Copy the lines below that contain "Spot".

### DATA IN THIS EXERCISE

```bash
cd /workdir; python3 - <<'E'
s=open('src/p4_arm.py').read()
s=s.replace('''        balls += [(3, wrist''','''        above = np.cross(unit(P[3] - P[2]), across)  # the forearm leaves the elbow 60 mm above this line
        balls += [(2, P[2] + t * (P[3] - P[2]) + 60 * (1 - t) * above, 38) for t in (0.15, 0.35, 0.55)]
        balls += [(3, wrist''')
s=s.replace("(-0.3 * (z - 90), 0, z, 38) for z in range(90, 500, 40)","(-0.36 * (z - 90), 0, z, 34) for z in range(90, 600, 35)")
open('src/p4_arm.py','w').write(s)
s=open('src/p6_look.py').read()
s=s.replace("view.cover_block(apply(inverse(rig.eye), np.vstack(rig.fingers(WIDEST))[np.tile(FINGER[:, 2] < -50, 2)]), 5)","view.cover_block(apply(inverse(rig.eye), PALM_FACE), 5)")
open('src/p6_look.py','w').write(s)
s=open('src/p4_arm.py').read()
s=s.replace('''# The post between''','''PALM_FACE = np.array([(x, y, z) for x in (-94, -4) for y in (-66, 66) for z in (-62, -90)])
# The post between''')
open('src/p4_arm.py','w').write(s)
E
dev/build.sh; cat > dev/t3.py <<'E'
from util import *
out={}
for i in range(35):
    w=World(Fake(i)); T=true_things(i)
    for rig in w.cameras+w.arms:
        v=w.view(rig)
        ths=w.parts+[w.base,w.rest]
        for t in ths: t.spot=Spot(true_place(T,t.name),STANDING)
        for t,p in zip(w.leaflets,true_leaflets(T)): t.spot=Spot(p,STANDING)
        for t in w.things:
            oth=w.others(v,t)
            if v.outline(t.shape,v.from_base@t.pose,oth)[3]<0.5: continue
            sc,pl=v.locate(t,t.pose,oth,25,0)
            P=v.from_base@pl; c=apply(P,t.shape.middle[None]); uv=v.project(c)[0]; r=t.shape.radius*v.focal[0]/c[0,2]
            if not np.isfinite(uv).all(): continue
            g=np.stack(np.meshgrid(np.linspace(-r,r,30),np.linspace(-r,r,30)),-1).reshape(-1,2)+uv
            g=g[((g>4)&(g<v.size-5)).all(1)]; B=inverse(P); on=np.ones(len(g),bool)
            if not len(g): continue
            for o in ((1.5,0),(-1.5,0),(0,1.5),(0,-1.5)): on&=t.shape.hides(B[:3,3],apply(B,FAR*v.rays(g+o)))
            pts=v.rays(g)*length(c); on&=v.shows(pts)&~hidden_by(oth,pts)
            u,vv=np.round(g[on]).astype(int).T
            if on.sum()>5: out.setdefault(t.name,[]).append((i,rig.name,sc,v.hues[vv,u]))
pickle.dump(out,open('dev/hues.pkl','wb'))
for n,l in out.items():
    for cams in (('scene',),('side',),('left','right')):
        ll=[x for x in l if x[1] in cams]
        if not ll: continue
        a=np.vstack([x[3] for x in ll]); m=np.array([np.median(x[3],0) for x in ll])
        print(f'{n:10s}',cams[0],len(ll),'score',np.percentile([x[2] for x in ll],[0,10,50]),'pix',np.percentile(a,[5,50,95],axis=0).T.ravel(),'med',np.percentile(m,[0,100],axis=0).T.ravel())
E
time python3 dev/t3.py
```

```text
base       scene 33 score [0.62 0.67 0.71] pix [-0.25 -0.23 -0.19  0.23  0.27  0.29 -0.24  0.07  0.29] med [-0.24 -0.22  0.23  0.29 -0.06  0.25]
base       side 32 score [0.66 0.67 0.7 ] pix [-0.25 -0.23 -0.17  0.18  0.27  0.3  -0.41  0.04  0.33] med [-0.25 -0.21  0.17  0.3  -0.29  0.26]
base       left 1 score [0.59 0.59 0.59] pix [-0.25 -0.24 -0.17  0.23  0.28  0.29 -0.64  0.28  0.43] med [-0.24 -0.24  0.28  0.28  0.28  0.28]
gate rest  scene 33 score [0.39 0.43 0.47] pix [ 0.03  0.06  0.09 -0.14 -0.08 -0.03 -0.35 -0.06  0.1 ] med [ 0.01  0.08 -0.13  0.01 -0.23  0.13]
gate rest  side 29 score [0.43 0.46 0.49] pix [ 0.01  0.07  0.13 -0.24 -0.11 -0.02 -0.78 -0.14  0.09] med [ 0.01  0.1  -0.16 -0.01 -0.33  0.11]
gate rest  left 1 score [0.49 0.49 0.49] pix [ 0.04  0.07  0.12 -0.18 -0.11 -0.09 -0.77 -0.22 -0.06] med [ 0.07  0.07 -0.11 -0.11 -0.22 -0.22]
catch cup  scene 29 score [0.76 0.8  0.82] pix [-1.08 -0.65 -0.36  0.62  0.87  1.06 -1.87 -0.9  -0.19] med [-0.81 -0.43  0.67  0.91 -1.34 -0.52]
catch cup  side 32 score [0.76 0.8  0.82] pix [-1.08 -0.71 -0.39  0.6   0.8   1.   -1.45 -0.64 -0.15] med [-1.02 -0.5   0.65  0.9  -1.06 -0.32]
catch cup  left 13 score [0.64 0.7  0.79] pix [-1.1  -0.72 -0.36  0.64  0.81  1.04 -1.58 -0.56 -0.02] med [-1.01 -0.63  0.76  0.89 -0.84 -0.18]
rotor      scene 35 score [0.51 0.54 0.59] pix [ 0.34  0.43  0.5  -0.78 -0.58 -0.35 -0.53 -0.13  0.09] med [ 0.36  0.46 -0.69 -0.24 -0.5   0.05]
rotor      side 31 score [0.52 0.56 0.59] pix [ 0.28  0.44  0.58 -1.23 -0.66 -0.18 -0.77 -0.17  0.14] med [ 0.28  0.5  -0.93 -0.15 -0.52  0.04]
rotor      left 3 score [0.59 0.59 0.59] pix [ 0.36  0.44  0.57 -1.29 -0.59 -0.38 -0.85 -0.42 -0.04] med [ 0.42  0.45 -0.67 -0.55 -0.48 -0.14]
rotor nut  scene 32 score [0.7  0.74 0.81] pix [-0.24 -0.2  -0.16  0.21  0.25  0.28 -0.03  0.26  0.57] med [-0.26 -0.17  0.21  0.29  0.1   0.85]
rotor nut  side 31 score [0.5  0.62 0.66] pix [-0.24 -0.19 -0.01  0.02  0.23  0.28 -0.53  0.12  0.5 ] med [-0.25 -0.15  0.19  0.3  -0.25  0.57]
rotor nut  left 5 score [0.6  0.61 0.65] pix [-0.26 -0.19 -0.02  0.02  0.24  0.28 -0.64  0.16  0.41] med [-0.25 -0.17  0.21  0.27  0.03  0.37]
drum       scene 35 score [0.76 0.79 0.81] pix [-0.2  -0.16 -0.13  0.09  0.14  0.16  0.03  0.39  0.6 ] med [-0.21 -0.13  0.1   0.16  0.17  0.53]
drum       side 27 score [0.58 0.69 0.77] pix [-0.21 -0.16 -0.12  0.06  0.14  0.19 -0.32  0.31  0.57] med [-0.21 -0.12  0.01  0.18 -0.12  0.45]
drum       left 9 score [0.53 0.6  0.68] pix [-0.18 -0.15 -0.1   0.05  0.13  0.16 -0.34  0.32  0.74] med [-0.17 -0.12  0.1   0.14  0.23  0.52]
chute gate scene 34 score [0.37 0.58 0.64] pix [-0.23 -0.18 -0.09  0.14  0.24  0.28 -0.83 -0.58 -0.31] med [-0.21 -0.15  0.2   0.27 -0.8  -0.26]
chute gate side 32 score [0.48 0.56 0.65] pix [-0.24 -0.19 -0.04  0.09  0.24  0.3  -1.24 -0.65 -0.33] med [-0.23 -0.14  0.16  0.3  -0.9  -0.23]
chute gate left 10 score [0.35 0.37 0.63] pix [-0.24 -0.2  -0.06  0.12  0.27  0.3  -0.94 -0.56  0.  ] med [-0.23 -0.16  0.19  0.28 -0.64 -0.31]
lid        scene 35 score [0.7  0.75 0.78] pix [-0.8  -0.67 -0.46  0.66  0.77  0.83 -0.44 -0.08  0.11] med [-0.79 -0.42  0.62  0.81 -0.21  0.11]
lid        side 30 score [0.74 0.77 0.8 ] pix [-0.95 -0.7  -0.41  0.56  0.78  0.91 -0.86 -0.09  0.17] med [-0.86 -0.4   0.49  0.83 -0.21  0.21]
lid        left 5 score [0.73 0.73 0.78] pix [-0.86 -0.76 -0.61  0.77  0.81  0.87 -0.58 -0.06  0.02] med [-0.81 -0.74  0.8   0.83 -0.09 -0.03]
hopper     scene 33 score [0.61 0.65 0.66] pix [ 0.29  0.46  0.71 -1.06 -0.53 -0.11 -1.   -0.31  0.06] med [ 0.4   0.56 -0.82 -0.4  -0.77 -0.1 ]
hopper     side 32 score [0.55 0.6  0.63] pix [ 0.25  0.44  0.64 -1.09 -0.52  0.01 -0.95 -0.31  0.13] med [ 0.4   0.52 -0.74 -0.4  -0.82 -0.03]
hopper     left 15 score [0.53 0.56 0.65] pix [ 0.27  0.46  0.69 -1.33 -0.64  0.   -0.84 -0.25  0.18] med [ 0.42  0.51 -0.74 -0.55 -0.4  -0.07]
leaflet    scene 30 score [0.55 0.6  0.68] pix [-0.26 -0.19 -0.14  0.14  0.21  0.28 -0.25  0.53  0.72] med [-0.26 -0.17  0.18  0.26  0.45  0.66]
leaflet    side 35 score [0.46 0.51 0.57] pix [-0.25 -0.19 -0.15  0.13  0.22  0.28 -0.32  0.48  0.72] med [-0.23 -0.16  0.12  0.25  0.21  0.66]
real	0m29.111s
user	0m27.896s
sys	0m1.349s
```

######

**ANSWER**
        for t in ths: t.spot=Spot(true_place(T,t.name),STANDING)
        for t,p in zip(w.leaflets,true_leaflets(T)): t.spot=Spot(p,STANDING)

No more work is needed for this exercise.